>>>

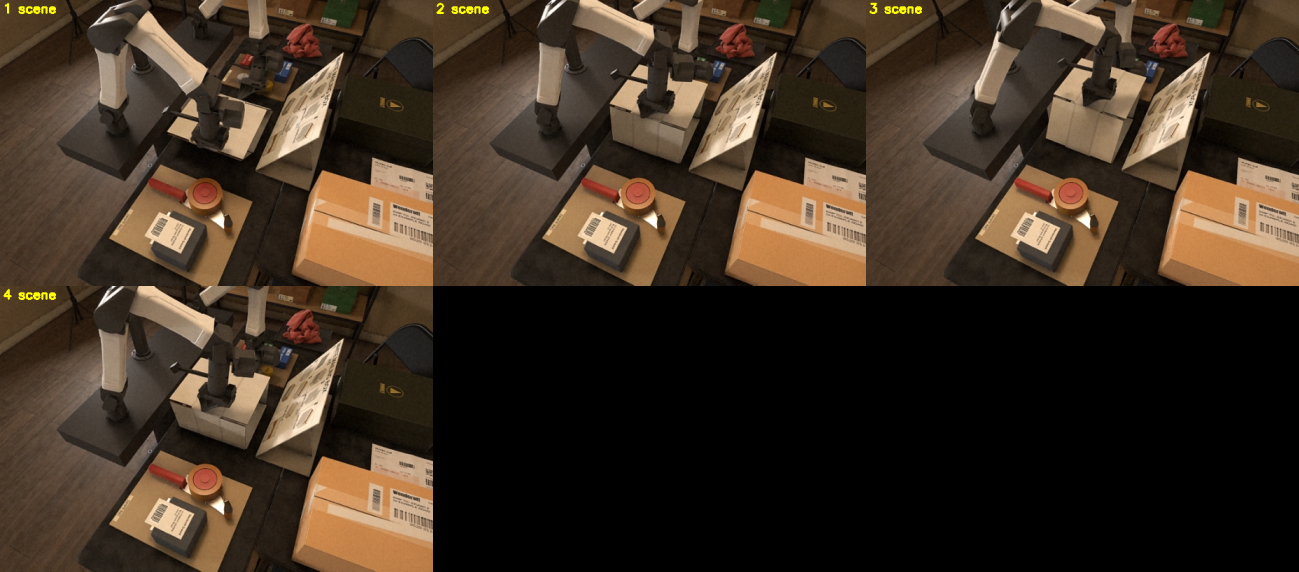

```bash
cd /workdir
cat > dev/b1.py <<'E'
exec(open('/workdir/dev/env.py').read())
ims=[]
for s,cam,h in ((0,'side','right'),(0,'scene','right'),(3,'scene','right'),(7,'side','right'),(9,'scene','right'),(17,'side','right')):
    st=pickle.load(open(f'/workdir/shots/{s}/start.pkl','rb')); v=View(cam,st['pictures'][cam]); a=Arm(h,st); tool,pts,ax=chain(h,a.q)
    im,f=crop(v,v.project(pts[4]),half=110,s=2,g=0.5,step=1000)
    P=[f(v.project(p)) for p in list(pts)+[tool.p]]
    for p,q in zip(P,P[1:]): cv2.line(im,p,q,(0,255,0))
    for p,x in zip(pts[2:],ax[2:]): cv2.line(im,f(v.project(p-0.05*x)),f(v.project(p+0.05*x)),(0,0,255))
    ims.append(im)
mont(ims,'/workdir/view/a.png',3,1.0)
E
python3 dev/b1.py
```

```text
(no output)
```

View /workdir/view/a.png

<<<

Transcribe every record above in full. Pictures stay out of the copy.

```bash
cd /workdir
cat > dev/b1.py <<'E'
exec(open('/workdir/dev/env.py').read())
ims=[]
for s,cam,h in ((0,'side','right'),(0,'scene','right'),(3,'scene','right'),(7,'side','right'),(9,'scene','right'),(17,'side','right')):
    st=pickle.load(open(f'/workdir/shots/{s}/start.pkl','rb')); v=View(cam,st['pictures'][cam]); a=Arm(h,st); tool,pts,ax=chain(h,a.q)
    im,f=crop(v,v.project(pts[4]),half=110,s=2,g=0.5,step=1000)
    P=[f(v.project(p)) for p in list(pts)+[tool.p]]
    for p,q in zip(P,P[1:]): cv2.line(im,p,q,(0,255,0))
    for p,x in zip(pts[2:],ax[2:]): cv2.line(im,f(v.project(p-0.05*x)),f(v.project(p+0.05*x)),(0,0,255))
    ims.append(im)
mont(ims,'/workdir/view/a.png',3,1.0)
E
python3 dev/b1.py
```

```text
(no output)
```

View /workdir/view/a.png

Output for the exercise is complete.